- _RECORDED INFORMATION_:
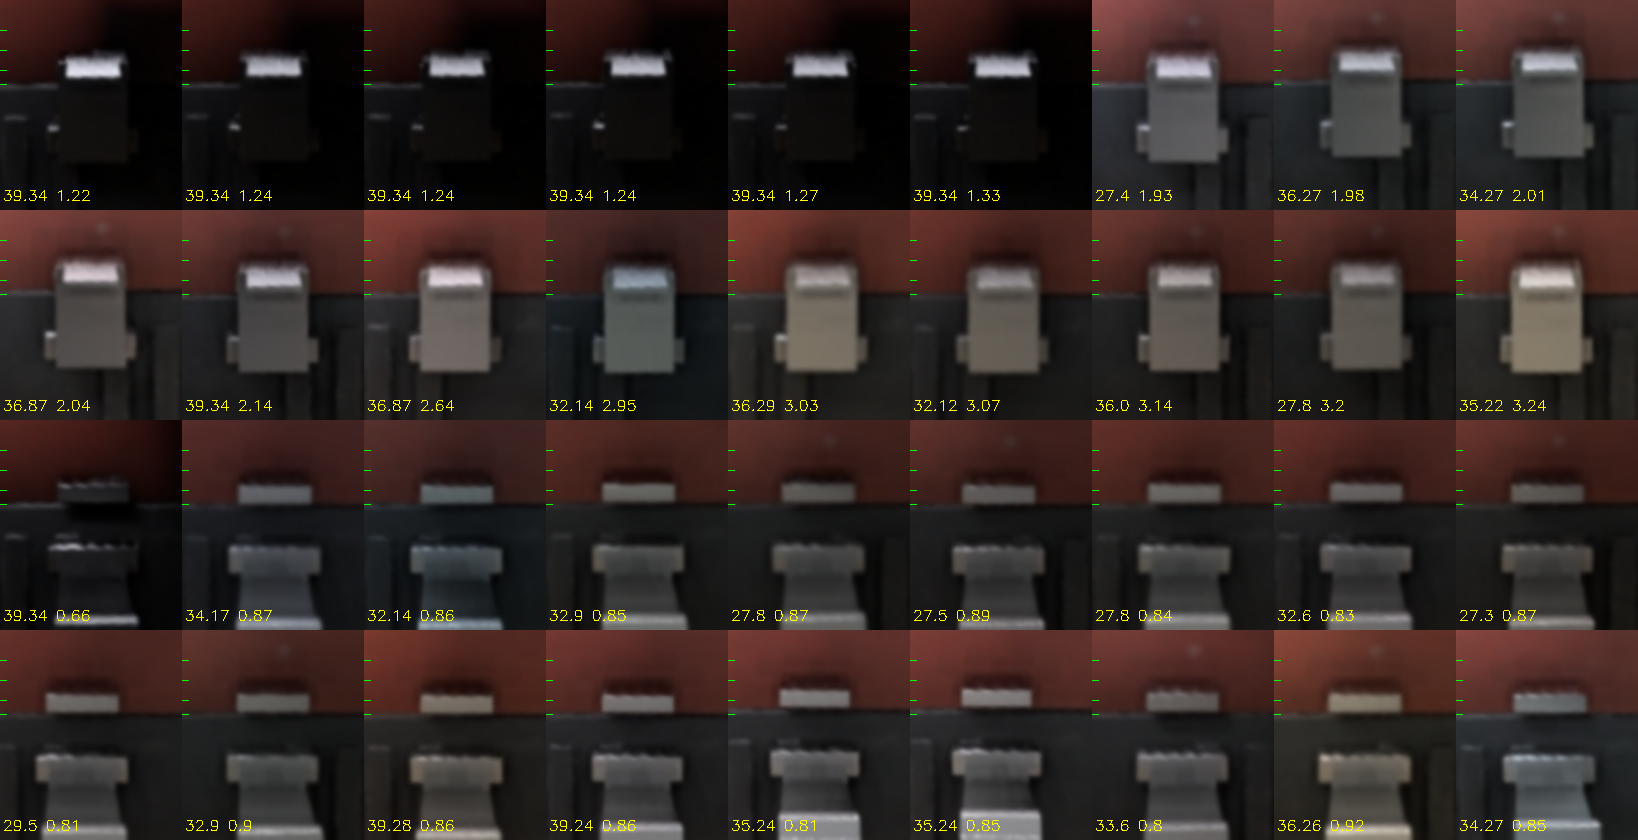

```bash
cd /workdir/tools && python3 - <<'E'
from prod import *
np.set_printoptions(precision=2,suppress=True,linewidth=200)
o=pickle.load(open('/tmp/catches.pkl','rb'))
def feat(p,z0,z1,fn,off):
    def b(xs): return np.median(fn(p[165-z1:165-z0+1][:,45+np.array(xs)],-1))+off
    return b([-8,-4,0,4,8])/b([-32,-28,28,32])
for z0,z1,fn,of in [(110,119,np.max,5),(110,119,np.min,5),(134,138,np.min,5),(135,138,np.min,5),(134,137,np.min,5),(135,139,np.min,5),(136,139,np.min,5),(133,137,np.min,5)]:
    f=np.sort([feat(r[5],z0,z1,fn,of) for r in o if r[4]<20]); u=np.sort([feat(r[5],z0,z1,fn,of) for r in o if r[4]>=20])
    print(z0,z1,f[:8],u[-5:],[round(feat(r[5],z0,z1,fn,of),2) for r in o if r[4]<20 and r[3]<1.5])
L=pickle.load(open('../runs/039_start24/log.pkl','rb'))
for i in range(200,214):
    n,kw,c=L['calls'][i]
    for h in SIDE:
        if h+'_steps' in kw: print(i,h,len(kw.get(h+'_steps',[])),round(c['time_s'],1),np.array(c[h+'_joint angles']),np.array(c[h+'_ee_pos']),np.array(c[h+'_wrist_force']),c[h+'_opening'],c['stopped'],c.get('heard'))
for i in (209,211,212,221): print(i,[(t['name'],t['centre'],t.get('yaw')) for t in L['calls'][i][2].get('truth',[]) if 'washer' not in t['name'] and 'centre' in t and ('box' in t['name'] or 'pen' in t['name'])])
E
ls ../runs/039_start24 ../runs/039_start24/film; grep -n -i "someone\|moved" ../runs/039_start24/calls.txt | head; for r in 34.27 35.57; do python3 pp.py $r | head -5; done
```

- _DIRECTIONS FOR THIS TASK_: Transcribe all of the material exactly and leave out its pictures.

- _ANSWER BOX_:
```bash
cd /workdir/tools && python3 - <<'E'
from prod import *
np.set_printoptions(precision=2,suppress=True,linewidth=200)
o=pickle.load(open('/tmp/catches.pkl','rb'))
def feat(p,z0,z1,fn,off):
    def b(xs): return np.median(fn(p[165-z1:165-z0+1][:,45+np.array(xs)],-1))+off
    return b([-8,-4,0,4,8])/b([-32,-28,28,32])
for z0,z1,fn,of in [(110,119,np.max,5),(110,119,np.min,5),(134,138,np.min,5),(135,138,np.min,5),(134,137,np.min,5),(135,139,np.min,5),(136,139,np.min,5),(133,137,np.min,5)]:
    f=np.sort([feat(r[5],z0,z1,fn,of) for r in o if r[4]<20]); u=np.sort([feat(r[5],z0,z1,fn,of) for r in o if r[4]>=20])
    print(z0,z1,f[:8],u[-5:],[round(feat(r[5],z0,z1,fn,of),2) for r in o if r[4]<20 and r[3]<1.5])
L=pickle.load(open('../runs/039_start24/log.pkl','rb'))
for i in range(200,214):
    n,kw,c=L['calls'][i]
    for h in SIDE:
        if h+'_steps' in kw: print(i,h,len(kw.get(h+'_steps',[])),round(c['time_s'],1),np.array(c[h+'_joint angles']),np.array(c[h+'_ee_pos']),np.array(c[h+'_wrist_force']),c[h+'_opening'],c['stopped'],c.get('heard'))
for i in (209,211,212,221): print(i,[(t['name'],t['centre'],t.get('yaw')) for t in L['calls'][i][2].get('truth',[]) if 'washer' not in t['name'] and 'centre' in t and ('box' in t['name'] or 'pen' in t['name'])])
E
ls ../runs/039_start24 ../runs/039_start24/film; grep -n -i "someone\|moved" ../runs/039_start24/calls.txt | head; for r in 34.27 35.57; do python3 pp.py $r | head -5; done
```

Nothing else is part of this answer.